September 28, 2006

Vandals attack synagogues in Russia

Unidentified attackers vandalized two synagogues in Russia on Friday, shattering windows at one and briefly setting a door ablaze at another in attacks that highlighted rising xenophobia and anti-Semitism in Russia. No one was reported injured. Russia's chief rabbi Berel Lazar said the Jewish community was shocked by the attacks, which happened hours before the Jewish New Year begins at sundown Friday.

"It's a pity that there are still some people who think they can solve their problems by hurling stones at holy buildings," Lazar said in a statement released by his office. "It's particularly sad that these incidents happened on the eve of the Jewish New Year.

If those who attacked the synagogues expected to scare Jews on those holy days, they have been mistaken."

In one pre-dawn attack on the synagogue in Khabarovsk, a city of 580,000 on the border with China, attackers shattered windows in the building which was empty at that hour, the regional department of the Interior Ministry said. A criminal investigation was launched into the attack.

Last summer, unidentified attackers spilled gasoline at the same synagogue's entrance and set it on fire. No one was hurt in that incident and there was no damage to the building. Police have failed to track down the perpetrators, the Interior Ministry's regional department said.

In another attack early Friday, unknown assailants threw a Molotov cocktail at a synagogue in the Volga River city of Astrakhan in southern Russia, setting its door ablaze. A guard at the building quickly put down the fire, the ITAR-Tass news agency quoted a district prosecutor Sergei Knizhnikov as saying.
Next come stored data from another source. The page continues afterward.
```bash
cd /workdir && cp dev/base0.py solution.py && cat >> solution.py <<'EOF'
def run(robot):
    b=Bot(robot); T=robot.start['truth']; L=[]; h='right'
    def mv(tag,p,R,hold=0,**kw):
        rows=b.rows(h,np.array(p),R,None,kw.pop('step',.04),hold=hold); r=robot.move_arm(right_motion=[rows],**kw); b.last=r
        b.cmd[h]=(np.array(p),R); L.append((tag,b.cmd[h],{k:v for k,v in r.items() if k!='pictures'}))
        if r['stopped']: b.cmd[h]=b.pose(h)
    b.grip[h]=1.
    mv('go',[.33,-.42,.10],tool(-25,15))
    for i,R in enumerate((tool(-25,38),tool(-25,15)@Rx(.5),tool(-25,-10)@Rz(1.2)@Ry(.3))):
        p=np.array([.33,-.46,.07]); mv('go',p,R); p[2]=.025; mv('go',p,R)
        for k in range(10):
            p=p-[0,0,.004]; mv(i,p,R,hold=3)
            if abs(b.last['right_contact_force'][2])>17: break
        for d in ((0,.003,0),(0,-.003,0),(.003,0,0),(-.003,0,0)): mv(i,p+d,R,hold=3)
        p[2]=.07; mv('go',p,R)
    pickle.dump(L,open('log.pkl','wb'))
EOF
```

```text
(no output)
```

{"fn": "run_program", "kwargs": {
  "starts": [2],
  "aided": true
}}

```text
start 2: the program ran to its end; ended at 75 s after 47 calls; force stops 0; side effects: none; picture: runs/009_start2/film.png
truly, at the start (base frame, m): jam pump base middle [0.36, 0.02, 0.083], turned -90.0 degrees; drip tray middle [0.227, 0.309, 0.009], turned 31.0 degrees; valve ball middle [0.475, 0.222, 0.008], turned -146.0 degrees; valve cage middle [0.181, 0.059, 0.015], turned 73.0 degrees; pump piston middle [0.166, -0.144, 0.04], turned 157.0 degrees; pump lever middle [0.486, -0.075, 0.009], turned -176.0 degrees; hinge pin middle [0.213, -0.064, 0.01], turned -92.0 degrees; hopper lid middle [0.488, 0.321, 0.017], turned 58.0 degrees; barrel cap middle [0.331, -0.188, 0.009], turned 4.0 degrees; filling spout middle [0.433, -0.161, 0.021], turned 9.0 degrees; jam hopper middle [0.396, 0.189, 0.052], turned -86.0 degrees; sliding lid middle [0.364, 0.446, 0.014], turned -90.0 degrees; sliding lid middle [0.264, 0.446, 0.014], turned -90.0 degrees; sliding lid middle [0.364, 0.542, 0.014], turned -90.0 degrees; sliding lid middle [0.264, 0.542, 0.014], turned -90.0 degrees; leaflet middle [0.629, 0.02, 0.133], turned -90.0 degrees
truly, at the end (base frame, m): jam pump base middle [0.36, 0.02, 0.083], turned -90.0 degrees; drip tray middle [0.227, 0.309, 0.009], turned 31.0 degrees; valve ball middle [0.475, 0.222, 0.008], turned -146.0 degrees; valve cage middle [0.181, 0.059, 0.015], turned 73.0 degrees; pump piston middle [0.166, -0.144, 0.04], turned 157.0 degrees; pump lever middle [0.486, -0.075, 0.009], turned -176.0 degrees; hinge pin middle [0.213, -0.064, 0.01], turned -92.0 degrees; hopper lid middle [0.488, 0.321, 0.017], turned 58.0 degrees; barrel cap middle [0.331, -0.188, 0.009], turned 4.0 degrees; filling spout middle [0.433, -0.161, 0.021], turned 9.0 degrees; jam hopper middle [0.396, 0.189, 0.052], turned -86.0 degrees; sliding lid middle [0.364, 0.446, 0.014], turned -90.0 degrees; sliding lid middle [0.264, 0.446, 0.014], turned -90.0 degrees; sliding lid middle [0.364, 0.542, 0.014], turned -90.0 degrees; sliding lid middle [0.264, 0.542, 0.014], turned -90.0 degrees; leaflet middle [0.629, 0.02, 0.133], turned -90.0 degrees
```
A spokesman for the city police confirmed that the synagogue had been vandalized, saying that no one was hurt and refusing to give further details.

Russia has seen a marked rise in xenophobia and hate crimes in recent years that rights groups say is fueled in part by the authorities' reluctance to crack down on hate crimes and tackle growing nationalism. In an apparent response to such criticism, a man who burst into a Moscow synagogue last January and stabbed nine people with a hunting knife was sentenced to 16 years in prison last week.

Nationalist groups may have launched Friday's attacks to avenge Alexander Koptsev's conviction, said Alexander Brod, head of the Moscow Bureau for Human Rights, which monitors xenophobia and extremist groups.

"Radical nationalist circles were pained by the severe sentence handed down" to him, Brod said, according to the Interfax news agency. "The attacks on synagogues in Astrakhan and Khabarovsk are a response to this just sentence."